The metal oxidation state was also mapped at hard X-ray energies using this technique. Spectroptychography is used for chemical mapping to monitor the relationship between the chemical and mechanical stability of lithium-ion batteries. The technique is also used for the elucidation of surface chemistry and minority phases.
Catalyst Materials
X-ray spectroptychography is used extensively to investigate catalyst materials as the improvement of these materials depends on high spatial resolution chemical mapping of heterogeneous materials. Additionally, this technique is also used to evaluate porosity in heterogeneous catalyst materials such as fluid catalytic cracking catalysts.
Figure 2. Spectroptychography of 30 nm diameter Fe2O3 nanoparticles. Amplitude (a) and phase (b) ptychography images, recorded at 710.0 eV. Image size is 2.1 × 2.1 μm. (c) Absorption (optical density) and phase Fe L3 spectra obtained from this sample. (Inset) Region from which the sample signal for amplitude and phase (green region) was extracted. Amplitude signal from an open area (red region) was used for the incidence flux in the calculation of the sample optical density using Beer’s law, −ln(I/Io). © Urquhart (2022)
Other Aspects Related to X-ray Spectroptychography
Spectroptychotomography
Three-dimensional (3D) mapping using spectroptychotomography can help in avoiding spurious correlations in two-dimensional (2D) transmission imaging. For instance, a “sparse” spectroptychotomography study based on the simultaneous algebraic reconstruction technique (SART) was used to reduce the number of projections needed to obtain a high-quality reconstruction.

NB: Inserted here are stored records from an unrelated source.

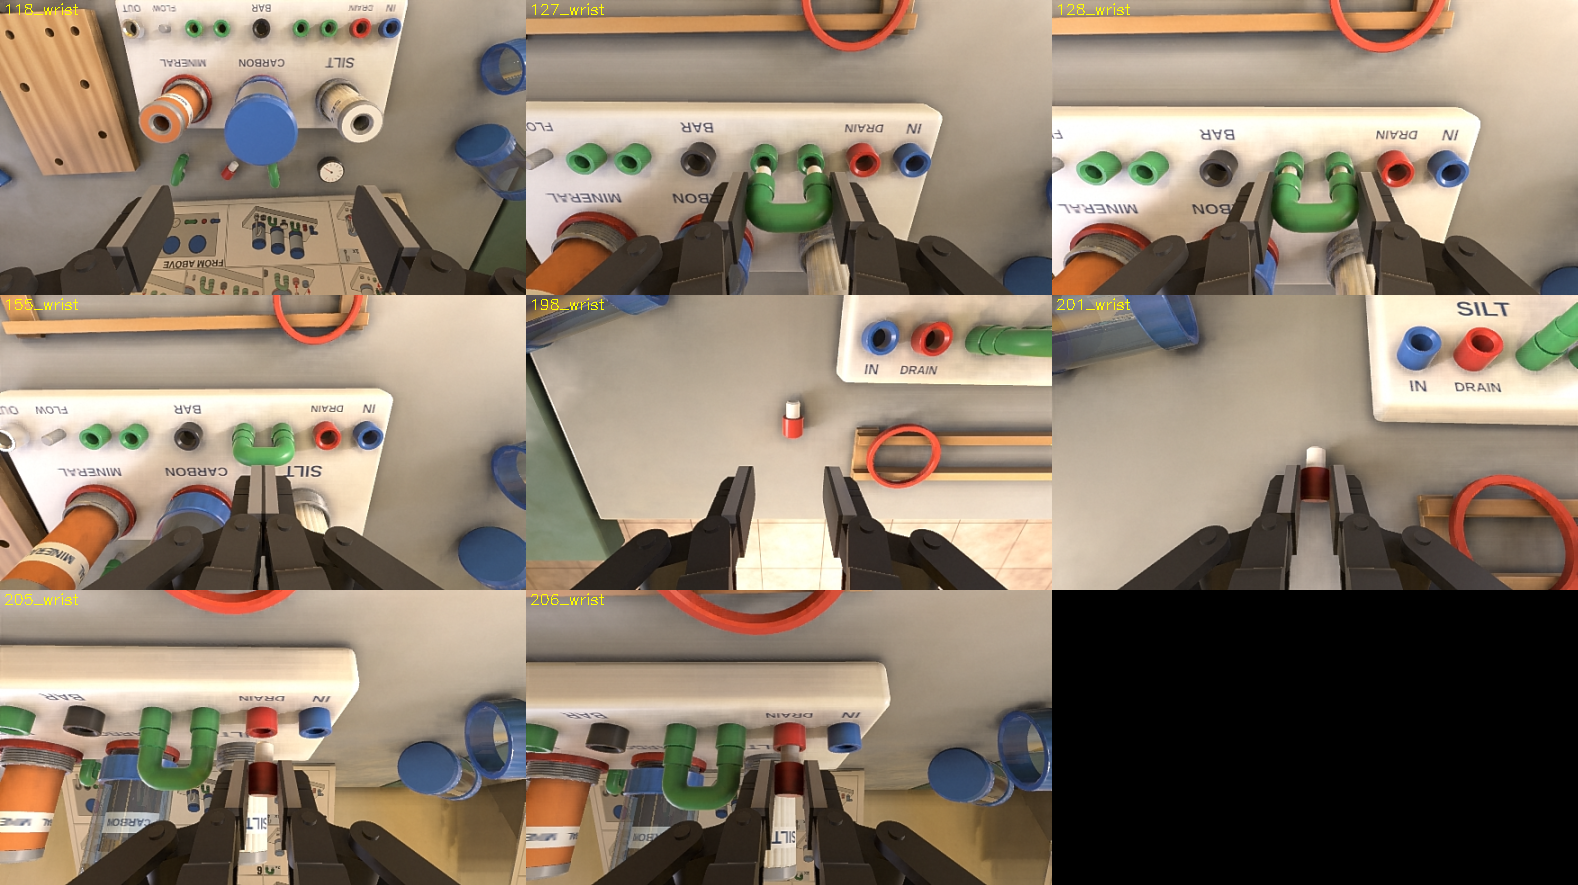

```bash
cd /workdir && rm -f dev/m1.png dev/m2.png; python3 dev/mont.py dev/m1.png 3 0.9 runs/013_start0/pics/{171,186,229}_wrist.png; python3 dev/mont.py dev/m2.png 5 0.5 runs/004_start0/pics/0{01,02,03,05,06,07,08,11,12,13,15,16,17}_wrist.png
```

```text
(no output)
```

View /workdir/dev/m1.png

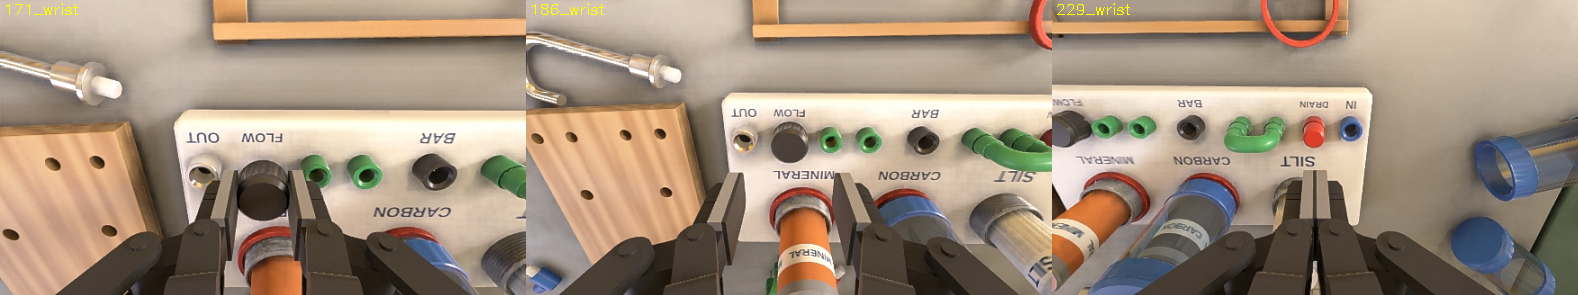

Although multi-energy spectroptychotomography studies can provide chemical mapping in a detailed manner, these studies are often restricted to radiation-resistant materials and are extremely time-consuming.
Extended X-ray Absorption Fine Structure (EXAFS) Spectroptychography
EXAFS spectroptychography requires several photon energies to provide an interferogram, which can be then Fourier transformed to obtain a radial distribution function. However, EXAFS spectroptychography studies require excellent stability and are time-consuming.
In Situ and Operando Spectroptychography
This technique can be potentially used to investigate samples in realistic and varied conditions. However, the dwell times needed for ptychography measurements and the requirement for several energies for spectroscopic sensitivity are the major challenges of in situ studies.
X-ray Linear Dichroism Spectroptychography
This technique can be used in several applications. For instance, the linear dichroism of a vanadium pentoxide crystal was investigated by X-ray linear dichroism spectroptychography at orthogonal polarization states and the V K edge to obtain phase and absorption maps of polycrystalline vanadium pentoxide.
Future of X-ray Spectroptychography
X-ray spectroptychography and ptychography are rapidly becoming the preferred synchrotron techniques for optics and instrumentation. However, the phase spectra and images of materials with complex structures obtained by these techniques cannot be easily rationalized, which is a major drawback. Phase spectra can reveal additional sample-related information, while phase images can be used to a limited extent for chemical imaging of samples with decreased radiation damage.
Additionally, X-ray cameras display reduced sensitivity at lower photon energies, which limits the application of spectroptychography in different materials such as lithium-ion batteries and organic electronic batteries. A more consistent signal-to-noise ratio is required to obtain higher spatial resolution measurements. Recent studies have demonstrated that spectroptychography has significant potential for correlative imaging when it is used with other microscopy techniques.
Complex ptychographic data sets can be analyzed using statistical methods such as machine learning, which can help in the translation of advanced statistical analysis and reconstruction methods to experimentally accessible tools.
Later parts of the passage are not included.